# A New Gig

Today is my last day at StartupInc. When I joined four and a half years ago, we were a motley crew of sixteen. Now, we’re nearly 300. I joined shortly after the series A round and watched the company grow through B, C, and D rounds.

From my vantage point, the company’s trajectory is solid, up-and-to-the-right.

If things are looking so great, why am I leaving now?

There’s two things that I’m looking forward to: something new and something smaller.

New: The startup I’m joining is in an industry I’ve never worked in: healthcare.
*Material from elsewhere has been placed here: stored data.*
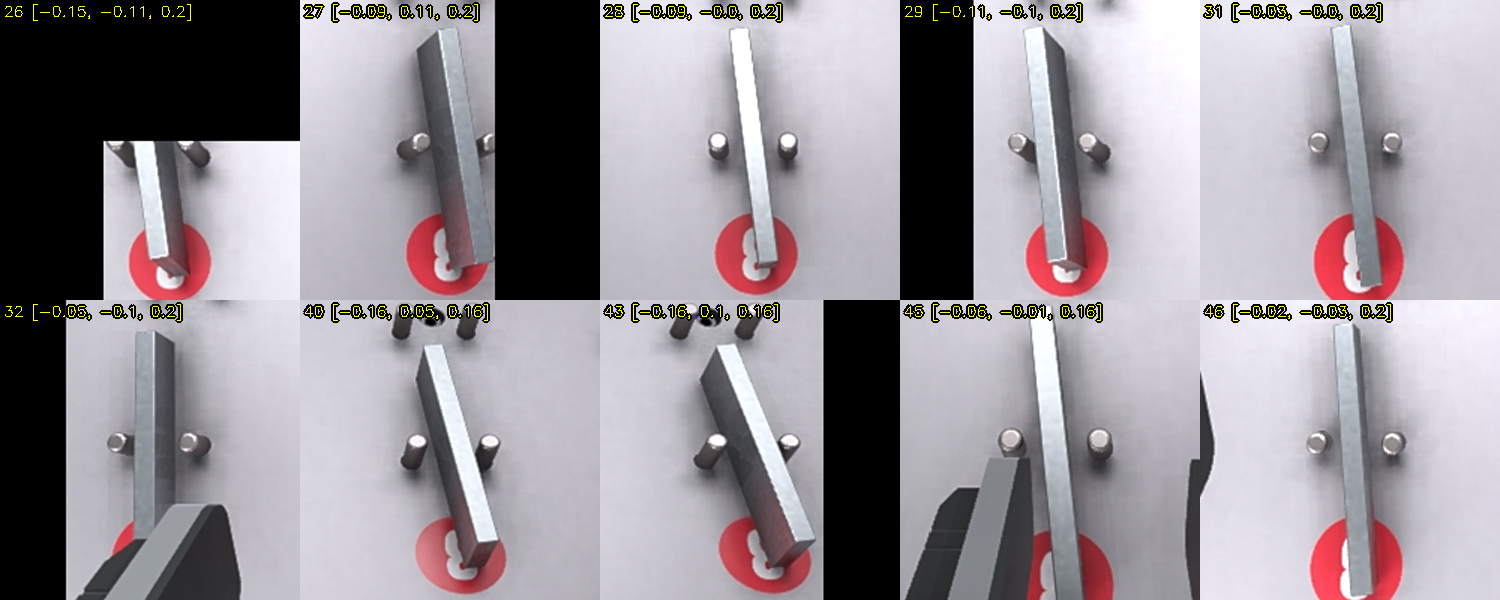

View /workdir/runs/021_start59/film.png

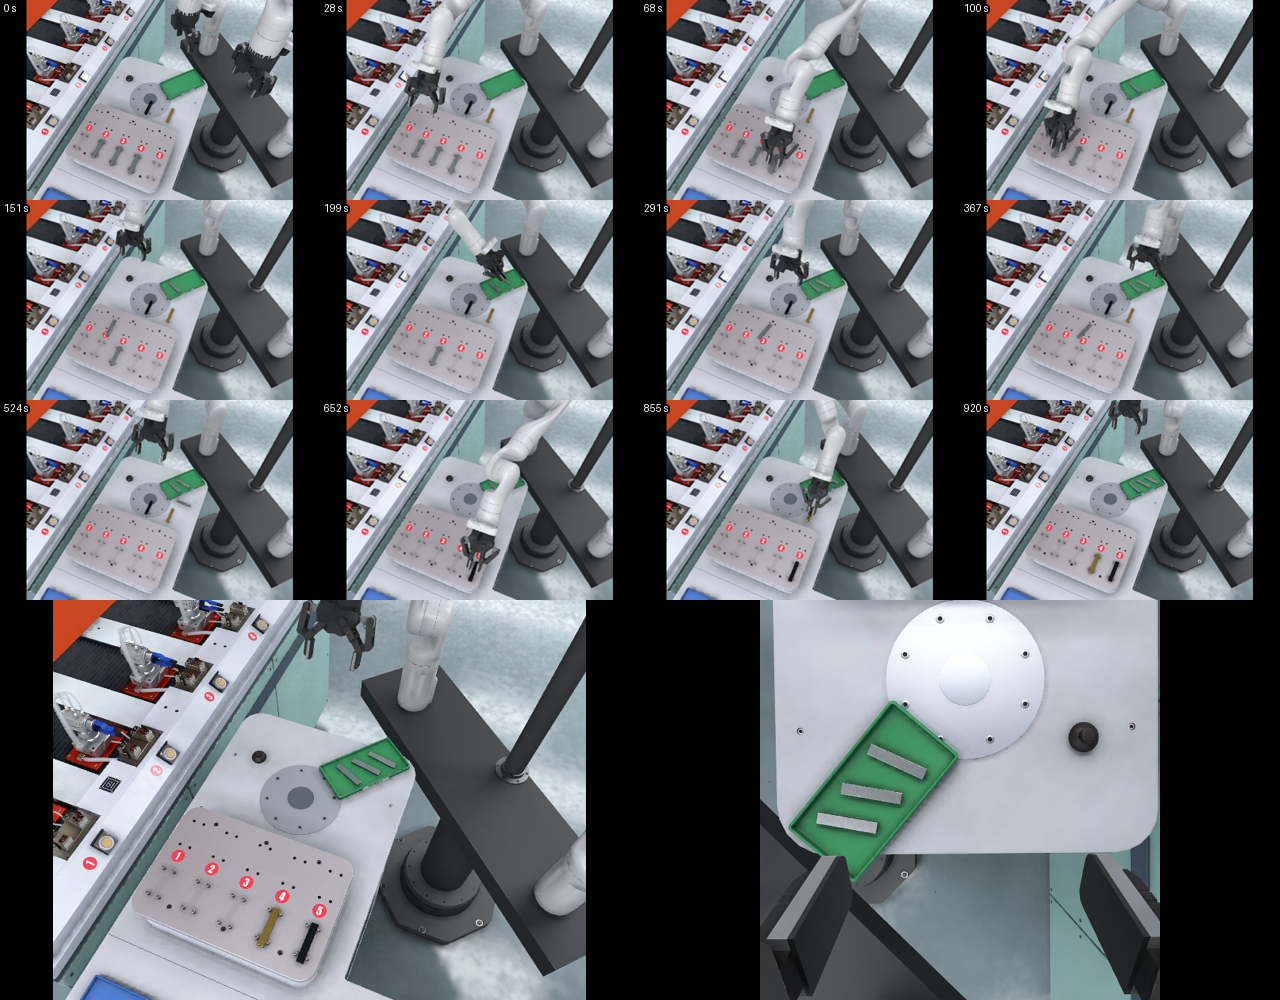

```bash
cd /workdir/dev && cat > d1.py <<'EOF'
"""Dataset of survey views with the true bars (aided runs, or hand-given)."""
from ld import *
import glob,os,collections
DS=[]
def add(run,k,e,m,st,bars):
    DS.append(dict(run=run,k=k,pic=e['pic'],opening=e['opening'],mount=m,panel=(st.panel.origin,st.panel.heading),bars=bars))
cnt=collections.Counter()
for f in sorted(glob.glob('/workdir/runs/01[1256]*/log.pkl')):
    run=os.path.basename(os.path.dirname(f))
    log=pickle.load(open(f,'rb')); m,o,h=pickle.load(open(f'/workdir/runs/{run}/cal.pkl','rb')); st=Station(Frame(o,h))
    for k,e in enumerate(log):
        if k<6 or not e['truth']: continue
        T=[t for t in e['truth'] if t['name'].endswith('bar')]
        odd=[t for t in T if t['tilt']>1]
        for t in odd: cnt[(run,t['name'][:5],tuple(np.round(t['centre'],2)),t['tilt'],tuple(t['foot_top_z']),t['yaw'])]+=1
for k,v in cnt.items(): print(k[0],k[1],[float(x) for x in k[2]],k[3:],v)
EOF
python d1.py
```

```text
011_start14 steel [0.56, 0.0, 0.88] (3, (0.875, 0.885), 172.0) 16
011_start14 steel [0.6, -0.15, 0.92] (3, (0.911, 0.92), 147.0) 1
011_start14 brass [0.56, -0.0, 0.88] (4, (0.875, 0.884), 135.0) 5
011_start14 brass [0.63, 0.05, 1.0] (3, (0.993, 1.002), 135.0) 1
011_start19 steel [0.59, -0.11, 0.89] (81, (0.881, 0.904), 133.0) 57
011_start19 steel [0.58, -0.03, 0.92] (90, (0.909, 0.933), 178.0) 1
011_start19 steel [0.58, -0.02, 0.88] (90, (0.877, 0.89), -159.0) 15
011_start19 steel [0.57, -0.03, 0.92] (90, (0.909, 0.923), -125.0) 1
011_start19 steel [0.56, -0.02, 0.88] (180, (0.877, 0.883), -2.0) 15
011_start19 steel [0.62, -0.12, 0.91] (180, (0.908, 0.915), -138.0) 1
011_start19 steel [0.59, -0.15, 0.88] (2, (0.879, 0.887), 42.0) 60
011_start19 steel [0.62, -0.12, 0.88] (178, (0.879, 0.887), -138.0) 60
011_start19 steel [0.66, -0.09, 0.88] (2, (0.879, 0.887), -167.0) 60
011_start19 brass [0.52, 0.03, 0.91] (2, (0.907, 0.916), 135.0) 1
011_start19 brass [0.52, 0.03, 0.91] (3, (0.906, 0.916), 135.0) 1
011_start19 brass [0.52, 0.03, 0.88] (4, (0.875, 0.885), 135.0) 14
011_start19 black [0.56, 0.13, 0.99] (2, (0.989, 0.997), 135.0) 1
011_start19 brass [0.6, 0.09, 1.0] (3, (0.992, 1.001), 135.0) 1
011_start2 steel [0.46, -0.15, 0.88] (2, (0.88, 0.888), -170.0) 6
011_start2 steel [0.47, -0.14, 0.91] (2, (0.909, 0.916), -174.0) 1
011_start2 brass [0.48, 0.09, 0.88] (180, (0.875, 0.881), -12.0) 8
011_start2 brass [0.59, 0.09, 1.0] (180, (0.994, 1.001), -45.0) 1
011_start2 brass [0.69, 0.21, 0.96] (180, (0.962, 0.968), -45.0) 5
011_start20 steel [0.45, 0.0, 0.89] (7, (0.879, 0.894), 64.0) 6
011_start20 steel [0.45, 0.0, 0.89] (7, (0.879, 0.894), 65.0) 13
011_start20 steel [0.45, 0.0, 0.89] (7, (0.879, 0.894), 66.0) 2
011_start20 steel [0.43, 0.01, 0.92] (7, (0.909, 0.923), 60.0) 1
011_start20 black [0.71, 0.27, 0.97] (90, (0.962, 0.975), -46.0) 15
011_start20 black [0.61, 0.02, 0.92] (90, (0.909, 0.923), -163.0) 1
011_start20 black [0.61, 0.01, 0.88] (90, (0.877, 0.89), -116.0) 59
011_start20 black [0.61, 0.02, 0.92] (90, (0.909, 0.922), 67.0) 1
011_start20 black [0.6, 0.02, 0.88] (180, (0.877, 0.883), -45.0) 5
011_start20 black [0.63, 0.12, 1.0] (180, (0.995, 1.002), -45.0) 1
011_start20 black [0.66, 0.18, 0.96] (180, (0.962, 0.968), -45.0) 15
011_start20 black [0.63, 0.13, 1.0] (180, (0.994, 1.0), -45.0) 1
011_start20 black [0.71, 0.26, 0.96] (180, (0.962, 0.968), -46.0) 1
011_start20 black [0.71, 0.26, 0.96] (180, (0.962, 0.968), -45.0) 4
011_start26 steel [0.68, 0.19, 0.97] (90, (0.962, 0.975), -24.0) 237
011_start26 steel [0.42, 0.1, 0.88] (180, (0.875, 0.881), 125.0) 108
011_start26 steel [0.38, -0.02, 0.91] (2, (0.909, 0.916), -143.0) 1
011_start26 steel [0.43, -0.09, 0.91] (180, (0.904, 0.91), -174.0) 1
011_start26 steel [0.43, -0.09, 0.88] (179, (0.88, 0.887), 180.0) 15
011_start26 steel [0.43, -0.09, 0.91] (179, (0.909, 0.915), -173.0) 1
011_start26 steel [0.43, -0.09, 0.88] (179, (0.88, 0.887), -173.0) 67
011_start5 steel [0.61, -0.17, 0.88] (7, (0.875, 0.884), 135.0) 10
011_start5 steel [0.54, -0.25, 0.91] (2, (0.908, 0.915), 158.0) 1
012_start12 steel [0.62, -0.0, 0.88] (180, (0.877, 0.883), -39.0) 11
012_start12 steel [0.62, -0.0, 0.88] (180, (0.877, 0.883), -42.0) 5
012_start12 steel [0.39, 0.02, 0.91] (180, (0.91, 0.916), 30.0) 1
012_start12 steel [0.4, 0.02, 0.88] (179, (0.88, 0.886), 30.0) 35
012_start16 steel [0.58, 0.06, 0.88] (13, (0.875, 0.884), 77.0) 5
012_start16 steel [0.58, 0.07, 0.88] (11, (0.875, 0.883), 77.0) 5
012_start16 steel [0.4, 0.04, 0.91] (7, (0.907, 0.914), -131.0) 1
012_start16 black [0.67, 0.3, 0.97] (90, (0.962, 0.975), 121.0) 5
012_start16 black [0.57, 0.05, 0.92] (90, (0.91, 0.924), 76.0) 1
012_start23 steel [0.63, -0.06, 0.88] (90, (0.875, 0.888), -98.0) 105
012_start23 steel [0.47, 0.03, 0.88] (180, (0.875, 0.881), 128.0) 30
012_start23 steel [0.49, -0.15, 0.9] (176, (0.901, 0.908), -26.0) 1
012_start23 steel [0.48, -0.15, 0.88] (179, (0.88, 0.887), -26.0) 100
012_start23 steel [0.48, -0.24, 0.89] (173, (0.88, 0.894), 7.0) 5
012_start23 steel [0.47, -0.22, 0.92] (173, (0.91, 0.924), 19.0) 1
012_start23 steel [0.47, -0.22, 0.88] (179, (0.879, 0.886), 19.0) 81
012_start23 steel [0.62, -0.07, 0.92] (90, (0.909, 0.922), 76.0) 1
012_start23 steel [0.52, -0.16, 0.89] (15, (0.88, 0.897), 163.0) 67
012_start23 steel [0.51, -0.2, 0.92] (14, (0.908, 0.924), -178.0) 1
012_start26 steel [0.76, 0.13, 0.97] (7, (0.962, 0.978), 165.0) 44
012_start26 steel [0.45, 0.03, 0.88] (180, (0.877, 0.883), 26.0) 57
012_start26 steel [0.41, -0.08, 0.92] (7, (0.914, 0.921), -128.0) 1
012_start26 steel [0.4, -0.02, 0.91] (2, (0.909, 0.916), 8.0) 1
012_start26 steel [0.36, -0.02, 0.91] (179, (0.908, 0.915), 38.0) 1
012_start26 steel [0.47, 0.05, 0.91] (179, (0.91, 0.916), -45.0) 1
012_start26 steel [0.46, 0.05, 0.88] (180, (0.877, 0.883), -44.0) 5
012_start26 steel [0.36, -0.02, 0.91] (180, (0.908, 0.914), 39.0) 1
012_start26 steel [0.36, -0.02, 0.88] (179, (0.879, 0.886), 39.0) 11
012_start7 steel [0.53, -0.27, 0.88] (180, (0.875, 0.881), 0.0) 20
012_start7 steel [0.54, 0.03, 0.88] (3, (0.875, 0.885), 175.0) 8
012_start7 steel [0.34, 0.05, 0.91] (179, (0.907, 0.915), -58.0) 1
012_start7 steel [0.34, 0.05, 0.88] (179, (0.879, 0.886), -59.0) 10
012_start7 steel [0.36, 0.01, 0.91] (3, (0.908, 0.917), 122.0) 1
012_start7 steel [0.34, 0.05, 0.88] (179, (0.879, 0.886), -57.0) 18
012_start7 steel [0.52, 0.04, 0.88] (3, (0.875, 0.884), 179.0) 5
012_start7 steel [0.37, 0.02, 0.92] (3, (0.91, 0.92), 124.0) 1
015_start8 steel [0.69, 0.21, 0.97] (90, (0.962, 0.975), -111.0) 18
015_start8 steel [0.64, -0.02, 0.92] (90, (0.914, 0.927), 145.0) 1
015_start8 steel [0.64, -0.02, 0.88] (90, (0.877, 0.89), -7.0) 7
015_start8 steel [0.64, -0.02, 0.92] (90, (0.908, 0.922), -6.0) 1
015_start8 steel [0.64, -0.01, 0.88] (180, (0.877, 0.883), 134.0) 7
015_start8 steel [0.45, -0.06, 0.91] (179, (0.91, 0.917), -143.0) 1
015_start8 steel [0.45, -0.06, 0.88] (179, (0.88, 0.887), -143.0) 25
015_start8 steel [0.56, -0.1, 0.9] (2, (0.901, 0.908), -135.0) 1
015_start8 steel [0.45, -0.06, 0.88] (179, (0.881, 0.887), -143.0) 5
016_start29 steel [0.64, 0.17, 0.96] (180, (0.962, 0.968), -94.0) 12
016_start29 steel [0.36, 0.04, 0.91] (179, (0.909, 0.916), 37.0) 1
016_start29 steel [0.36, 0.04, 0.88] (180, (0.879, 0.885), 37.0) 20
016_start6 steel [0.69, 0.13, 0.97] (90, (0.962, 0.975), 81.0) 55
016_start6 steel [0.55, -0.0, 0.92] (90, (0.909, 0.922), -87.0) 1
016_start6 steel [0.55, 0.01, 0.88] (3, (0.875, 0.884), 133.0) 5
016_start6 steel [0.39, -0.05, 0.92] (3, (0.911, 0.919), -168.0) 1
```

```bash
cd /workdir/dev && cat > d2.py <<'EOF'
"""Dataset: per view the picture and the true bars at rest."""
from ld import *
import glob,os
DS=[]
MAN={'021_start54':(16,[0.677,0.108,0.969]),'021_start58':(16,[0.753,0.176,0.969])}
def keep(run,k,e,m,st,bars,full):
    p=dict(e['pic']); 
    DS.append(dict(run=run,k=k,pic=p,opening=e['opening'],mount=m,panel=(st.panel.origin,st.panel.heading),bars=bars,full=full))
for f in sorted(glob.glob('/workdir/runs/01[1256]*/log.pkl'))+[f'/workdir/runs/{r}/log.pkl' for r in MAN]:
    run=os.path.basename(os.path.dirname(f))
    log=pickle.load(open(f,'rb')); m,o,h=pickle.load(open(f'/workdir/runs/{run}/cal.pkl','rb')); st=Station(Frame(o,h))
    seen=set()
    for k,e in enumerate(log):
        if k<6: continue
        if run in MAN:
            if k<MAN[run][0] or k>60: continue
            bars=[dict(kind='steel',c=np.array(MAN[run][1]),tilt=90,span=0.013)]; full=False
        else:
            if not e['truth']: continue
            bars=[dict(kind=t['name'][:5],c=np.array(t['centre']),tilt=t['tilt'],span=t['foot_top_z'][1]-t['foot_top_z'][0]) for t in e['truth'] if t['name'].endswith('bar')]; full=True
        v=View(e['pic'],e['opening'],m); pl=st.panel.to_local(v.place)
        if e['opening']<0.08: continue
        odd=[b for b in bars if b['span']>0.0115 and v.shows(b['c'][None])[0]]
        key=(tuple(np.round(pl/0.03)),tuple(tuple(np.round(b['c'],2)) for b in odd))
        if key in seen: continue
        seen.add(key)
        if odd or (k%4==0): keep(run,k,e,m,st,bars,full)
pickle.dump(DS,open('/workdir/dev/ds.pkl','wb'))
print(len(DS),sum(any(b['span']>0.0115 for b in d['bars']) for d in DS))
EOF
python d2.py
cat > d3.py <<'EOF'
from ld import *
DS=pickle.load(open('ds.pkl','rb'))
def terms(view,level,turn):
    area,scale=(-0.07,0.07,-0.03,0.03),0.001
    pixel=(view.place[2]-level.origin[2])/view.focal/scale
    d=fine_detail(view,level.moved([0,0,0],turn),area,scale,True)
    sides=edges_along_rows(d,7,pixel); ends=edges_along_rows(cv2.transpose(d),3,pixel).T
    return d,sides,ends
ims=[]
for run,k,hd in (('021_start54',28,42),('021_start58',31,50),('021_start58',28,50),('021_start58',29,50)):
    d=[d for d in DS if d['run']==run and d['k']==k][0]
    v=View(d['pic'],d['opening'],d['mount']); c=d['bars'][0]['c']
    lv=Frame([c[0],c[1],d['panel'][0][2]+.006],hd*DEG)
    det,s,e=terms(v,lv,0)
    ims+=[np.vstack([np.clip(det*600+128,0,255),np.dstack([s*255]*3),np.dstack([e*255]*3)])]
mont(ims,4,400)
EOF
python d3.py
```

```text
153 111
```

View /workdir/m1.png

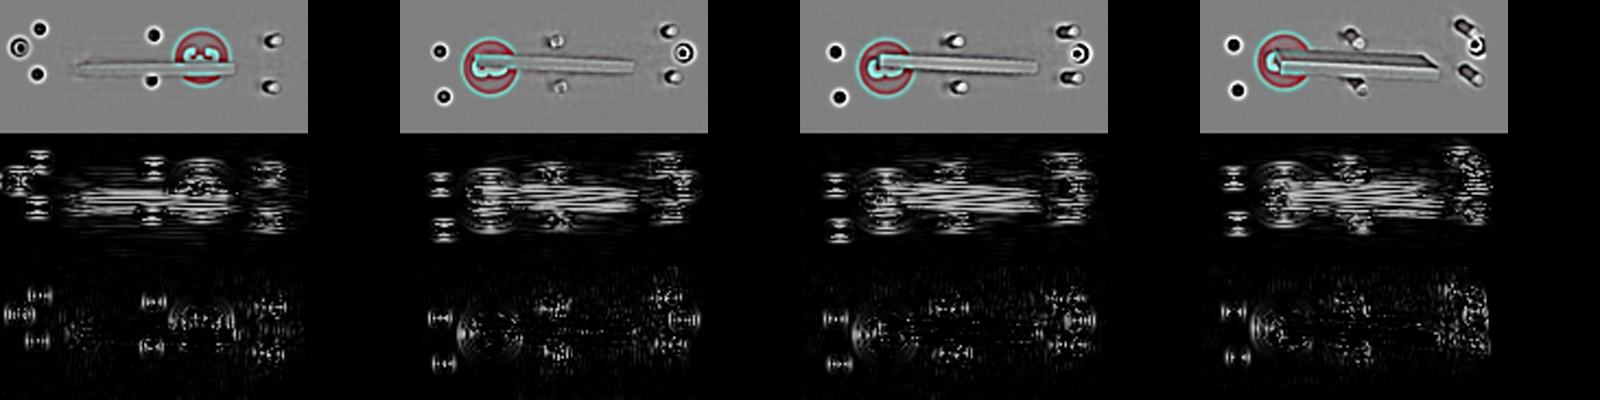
The tech is Elixir/Phoenix, something I’ve only dabbled in. I’m excited for the learning I’m going to be doing.

Small: I’ll be engineer number five in a company of less than twenty employees. The company just closed their Series A (sound familiar?). I’m looking forward to another startup perspective. The engineering team is 100% remote, something that I probably wouldn’t have considered prior to the pandemic, but is now normal for me.

As I exit StartupInc, here are some of the financial decisions I’m facing.

## Exercising Options

When I joined StartupInc, one component of my compensation was stock options. I took advantage of the early exercise benefit shortly after I joined StartupInc. Should the company continue on its path, my decision will bring significant tax benefits. If not, I’ll have a small tax loss for a future year. My mental accounting already wrote it off as taking a pay cut in my first year. If I had put off exercising until now, I’d be facing a prohibitive AMT bill.

I’ve received subsequent “anniversary” grants. I have 90 days to exercise any vested portion of those grants. I was talking to one of my soon-to-be former colleagues, and he asked me if I was planning on exercising more shares as I leave. I still believe in StartupInc, and I plan on exercising some of the vested shares, but not all. I’ll be walking away from the more recent grants that have a higher price, mostly because it would require a non-trivial amount of cash and I already have enough invested in StartupInc. I expect a higher AMT for 2021, but since my AMT will likely be less than my regular tax, it won’t matter.

## Health Benefits

As I leave StartupInc, I’m leaving the high-deductible, HRA-funded plan and stepping back into a standard PPO-plan. It’s a different network: BC/BS instead of Cigna. I anticipate shenanigans of some of our current providers not being covered by the new plan. I’m confident we’ll navigate it fine.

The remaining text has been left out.